OV – Você é reconhecida por fazer da música instrumento de ativismo. O que te inspira a conduzir seu trabalho de forma tão engajada?
BF – Ninguém valoriza a profissão do músico, mas nossa função é muito importante, por que a gente passa informações e forma opiniões através do nosso som. Também somos educadores. O meu engajamento é necessário, por que tem muitos dos meus morrendo. Morre preto e pobre todo dia, as mulheres negras são objetificadas, e é por isso que eu não posso me dar ao luxo de falar de amor. É complicado falar de amor sem falar de homofobia, de transfobia. Tenho um compromisso com meu povo, com a favela, com quem veio de onde eu vim e precisa receber o mesmo tipo de informação a que eu tive acesso. E eu me inspiro em muitas mulheres que fazem da arte a sua militância. Nina Simone, que foi ativista, cantora, e que nunca deixou as lutas do movimento anti-racismo. Aqui perto, estou tendo a oportunidade de conhecer e trabalhar com mulheres que admiro, como Luana Hansen, Preta Rara, as meninas do Rap Plus Size. Aí em Aracaju tem o exemplo de Linda Brasil, que é uma sobrevivente. Meu ativismo não é sozinho, tenho a ajuda de pessoas que me formam e fortalecem.

OV – Como está a sua carreira hoje e quais são os seus próximos projetos?
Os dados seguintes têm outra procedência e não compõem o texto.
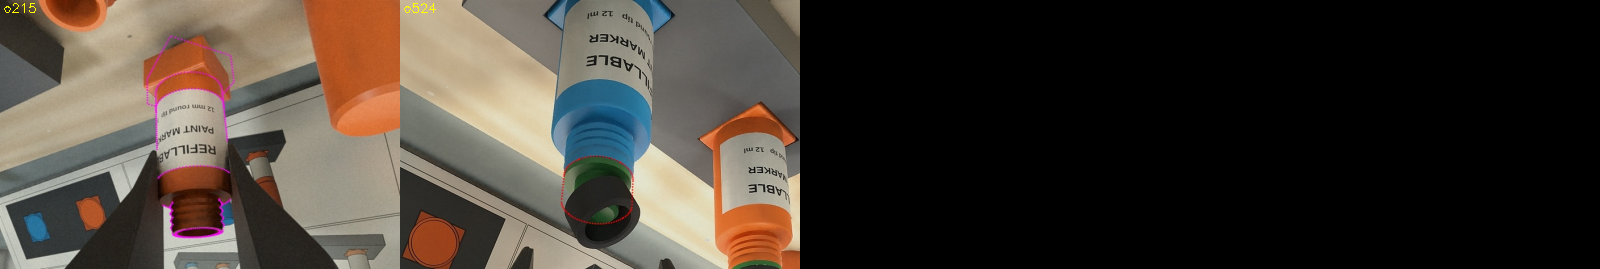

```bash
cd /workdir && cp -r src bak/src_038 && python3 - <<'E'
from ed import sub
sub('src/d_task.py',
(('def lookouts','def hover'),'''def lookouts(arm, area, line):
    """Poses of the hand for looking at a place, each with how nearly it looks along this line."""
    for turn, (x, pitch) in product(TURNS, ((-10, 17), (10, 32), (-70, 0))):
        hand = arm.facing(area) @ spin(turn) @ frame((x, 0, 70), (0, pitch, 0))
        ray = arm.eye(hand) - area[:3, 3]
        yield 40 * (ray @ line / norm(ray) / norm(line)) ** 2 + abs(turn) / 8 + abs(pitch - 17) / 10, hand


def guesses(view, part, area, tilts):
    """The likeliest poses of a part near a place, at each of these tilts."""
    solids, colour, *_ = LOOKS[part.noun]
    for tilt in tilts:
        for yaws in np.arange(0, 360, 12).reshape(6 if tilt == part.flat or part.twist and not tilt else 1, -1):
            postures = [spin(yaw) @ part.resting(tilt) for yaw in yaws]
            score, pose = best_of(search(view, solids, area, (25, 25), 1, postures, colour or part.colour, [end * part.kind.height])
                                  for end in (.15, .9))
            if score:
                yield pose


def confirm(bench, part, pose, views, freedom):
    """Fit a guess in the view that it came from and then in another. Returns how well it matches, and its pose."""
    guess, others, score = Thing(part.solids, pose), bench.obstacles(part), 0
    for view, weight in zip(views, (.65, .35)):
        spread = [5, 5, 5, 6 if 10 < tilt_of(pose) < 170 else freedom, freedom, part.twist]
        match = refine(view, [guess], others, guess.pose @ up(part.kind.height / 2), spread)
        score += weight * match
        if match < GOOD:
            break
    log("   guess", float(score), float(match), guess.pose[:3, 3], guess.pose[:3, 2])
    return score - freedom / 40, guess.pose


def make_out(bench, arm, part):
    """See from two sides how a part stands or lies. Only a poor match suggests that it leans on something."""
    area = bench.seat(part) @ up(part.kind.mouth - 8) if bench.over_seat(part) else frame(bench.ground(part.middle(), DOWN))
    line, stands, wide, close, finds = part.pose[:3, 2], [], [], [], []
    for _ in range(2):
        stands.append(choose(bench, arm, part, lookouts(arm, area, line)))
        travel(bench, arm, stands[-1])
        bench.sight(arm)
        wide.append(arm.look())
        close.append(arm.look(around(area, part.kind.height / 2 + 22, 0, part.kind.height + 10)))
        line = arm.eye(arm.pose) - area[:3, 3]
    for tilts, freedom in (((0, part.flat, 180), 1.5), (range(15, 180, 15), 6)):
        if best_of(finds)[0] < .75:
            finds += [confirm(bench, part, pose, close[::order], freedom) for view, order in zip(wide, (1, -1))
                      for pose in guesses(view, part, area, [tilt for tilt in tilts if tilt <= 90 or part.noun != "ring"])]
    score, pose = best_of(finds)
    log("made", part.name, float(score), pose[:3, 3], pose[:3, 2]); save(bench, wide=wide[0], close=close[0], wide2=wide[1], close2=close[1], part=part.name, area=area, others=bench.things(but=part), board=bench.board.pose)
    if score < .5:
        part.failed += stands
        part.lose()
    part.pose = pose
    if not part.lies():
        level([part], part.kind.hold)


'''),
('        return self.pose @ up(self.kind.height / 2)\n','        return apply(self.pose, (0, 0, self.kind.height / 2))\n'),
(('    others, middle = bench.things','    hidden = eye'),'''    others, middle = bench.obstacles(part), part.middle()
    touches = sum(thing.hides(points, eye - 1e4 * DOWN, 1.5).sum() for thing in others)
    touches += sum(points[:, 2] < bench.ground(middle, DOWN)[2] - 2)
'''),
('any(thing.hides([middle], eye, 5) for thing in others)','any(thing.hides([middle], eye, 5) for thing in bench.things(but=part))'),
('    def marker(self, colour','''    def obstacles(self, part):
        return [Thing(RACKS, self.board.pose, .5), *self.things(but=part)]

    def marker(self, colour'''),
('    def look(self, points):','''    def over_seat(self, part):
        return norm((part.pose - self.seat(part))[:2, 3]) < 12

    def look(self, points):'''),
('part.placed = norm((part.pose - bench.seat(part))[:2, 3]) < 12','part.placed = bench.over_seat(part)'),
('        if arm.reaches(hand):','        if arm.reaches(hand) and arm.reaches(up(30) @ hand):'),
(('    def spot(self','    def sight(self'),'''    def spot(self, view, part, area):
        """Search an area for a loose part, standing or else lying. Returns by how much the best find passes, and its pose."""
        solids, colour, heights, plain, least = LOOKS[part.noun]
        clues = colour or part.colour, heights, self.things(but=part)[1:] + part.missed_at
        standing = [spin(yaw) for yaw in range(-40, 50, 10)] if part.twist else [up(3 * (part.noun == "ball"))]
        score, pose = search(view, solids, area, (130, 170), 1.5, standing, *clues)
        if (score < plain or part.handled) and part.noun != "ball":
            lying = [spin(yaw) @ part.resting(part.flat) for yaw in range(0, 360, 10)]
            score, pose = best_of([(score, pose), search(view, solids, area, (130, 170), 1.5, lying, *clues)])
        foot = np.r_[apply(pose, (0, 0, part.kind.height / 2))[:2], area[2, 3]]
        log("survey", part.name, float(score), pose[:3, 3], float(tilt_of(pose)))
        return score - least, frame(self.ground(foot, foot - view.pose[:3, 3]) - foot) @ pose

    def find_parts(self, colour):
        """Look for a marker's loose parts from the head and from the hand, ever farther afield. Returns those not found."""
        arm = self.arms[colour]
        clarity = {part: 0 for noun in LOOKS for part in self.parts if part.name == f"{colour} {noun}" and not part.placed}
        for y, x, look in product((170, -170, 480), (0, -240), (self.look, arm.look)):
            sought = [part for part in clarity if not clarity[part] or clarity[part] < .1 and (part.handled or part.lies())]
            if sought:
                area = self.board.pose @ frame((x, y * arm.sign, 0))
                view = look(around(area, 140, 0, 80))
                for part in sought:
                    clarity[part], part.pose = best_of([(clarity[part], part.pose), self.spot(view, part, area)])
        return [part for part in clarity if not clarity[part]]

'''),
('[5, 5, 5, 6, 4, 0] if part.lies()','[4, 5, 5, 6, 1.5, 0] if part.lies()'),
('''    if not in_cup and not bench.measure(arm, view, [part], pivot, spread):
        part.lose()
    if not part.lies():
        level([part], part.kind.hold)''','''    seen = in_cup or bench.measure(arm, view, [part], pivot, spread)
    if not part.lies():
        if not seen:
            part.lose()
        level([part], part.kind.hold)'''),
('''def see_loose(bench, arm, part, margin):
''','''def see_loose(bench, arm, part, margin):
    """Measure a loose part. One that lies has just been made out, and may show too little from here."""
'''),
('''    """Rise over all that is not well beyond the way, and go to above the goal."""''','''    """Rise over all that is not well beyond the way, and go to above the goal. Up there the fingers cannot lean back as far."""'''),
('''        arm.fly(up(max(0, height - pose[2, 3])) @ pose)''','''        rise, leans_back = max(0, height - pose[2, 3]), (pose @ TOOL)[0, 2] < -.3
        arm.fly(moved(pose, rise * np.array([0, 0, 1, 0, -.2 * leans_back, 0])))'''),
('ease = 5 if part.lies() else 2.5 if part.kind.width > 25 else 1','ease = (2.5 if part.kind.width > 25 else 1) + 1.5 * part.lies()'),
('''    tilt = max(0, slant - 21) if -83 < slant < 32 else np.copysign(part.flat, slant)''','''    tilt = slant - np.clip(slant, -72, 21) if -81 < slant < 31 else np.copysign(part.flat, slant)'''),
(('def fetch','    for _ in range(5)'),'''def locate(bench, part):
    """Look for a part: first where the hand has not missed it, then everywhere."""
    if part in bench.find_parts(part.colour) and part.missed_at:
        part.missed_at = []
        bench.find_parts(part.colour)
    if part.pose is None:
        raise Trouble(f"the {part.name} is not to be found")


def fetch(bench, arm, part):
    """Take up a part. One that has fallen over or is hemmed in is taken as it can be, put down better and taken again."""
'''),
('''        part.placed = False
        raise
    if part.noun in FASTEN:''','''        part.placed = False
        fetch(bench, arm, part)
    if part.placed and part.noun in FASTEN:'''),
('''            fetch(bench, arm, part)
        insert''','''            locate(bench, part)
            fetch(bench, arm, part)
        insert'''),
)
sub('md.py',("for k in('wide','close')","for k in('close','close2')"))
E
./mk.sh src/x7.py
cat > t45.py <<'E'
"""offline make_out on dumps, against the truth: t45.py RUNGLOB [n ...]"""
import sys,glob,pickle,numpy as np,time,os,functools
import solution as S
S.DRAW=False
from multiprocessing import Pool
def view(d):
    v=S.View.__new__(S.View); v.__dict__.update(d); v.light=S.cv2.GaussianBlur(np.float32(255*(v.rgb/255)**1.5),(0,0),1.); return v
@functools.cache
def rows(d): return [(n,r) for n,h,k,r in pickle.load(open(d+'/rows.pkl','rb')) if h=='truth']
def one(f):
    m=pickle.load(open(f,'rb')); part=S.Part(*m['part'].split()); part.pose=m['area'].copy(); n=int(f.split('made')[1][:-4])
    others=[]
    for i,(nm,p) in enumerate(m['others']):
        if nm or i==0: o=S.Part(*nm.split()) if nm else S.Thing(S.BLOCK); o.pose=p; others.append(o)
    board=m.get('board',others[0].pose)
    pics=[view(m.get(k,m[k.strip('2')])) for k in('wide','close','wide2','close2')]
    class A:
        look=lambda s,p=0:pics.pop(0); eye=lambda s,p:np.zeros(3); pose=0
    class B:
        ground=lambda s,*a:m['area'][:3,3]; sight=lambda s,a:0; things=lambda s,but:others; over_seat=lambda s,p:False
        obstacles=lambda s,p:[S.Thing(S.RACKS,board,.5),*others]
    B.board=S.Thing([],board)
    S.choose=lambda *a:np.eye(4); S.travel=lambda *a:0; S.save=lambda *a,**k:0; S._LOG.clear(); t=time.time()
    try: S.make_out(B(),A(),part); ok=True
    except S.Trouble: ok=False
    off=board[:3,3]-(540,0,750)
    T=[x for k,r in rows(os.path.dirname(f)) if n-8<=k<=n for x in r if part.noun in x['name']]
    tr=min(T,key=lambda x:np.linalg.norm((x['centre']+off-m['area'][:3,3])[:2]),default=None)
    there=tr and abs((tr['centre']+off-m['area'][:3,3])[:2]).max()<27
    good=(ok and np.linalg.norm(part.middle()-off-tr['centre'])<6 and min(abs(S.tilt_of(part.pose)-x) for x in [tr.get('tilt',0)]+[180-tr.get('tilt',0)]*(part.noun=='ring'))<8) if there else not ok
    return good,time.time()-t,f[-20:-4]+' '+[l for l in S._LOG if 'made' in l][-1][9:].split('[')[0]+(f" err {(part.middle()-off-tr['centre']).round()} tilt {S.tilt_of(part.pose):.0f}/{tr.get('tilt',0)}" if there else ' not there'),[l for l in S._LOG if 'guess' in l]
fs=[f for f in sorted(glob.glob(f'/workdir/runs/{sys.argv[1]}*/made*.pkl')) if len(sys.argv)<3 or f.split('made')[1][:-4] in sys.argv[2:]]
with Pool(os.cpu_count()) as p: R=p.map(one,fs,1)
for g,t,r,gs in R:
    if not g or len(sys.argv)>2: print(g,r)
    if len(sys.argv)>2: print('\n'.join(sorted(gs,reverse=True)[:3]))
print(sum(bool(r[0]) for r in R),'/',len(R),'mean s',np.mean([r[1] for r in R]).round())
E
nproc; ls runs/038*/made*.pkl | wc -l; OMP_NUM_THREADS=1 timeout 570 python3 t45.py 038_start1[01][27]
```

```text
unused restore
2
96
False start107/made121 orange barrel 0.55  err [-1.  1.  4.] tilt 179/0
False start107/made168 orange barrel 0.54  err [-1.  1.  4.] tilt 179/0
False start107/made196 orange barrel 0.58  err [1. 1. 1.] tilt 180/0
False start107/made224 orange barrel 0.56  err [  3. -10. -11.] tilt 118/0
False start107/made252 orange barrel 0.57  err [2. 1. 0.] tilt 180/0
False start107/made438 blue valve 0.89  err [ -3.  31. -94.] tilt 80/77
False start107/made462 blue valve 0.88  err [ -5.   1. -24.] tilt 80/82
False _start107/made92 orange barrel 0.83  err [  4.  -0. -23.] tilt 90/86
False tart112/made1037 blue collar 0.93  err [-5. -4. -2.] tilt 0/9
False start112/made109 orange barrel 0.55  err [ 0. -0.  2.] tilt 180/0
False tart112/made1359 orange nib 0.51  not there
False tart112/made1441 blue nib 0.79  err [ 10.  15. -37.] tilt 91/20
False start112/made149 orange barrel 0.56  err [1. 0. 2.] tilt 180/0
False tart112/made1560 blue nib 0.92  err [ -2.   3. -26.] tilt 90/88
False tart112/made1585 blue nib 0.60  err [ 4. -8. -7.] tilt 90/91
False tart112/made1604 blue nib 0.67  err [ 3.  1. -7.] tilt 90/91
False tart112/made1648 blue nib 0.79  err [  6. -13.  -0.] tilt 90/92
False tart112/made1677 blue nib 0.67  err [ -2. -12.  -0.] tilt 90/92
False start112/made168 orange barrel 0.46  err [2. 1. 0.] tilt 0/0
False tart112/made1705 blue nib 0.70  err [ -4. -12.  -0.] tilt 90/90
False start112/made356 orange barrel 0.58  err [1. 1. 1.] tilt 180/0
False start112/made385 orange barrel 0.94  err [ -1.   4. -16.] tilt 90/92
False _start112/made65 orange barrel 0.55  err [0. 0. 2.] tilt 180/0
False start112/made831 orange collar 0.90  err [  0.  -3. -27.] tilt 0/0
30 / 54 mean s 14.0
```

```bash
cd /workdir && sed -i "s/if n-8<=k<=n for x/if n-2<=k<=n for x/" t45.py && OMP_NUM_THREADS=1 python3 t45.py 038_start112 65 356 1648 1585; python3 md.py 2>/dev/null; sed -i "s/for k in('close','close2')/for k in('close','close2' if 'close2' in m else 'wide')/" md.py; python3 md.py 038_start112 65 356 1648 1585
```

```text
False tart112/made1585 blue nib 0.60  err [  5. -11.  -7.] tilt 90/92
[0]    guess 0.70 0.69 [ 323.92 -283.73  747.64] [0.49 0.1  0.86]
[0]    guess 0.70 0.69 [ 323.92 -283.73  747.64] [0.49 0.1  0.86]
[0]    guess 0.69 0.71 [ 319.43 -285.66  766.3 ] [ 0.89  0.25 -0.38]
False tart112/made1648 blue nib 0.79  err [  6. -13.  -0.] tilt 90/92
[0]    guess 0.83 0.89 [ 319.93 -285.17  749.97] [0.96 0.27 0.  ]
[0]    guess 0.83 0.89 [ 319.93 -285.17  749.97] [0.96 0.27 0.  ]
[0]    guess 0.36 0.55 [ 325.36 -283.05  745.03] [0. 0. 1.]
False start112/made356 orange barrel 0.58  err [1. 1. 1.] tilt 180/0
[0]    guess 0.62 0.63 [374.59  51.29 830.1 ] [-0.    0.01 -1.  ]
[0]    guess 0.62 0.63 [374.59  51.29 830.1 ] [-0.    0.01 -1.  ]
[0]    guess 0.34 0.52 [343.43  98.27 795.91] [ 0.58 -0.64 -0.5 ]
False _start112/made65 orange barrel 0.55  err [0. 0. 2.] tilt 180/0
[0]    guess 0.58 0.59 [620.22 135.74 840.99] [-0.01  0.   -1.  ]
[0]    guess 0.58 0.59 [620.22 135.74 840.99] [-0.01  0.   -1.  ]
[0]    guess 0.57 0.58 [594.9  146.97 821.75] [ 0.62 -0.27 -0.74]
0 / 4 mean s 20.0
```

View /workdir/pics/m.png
BF – Não consigo descrever a alegria que estou sentindo de ver um trabalho sendo feito. A gente está em processo de gravação do EP, e vai ser um EP lindo, com participações de amigos e pessoas queridas como Preta Rara, Luana Hansen, Luedji Luna… É muita gente boa e eu estou muito feliz em encontrar espaço para o meu trabalho, produzir, estar em estúdio, montar arranjos, fazer shows, ser reconhecida na rua. Estou em uma fase plena, fazendo o que eu realmente quero fazer. Estamos com o projeto de lançar um single em agosto, que se chama “Cota não é esmola” e que fala sobre as cotas raciais na universidade. Vamos lançar o EP em novembro, com um showzão aqui em São Paulo. Estou doida de vontade de ir para Aracaju, mostrar esse trabalho novo e rever os amigos e as pessoas que me incentivaram, como Paulinho Araújo, João Victor, Lari Lima e Bárbara Sandes. Quero dizer que a gente não esqueceu da quebrada, de onde a gente veio. Sinto saudade de Aracaju. Do cheiro, do clima, das pessoas, do calor, de tudo. Mas, como já dizia João Victor Fernandes, “saudade é poda da alma para melhor crescer”. E a gente tá crescendo.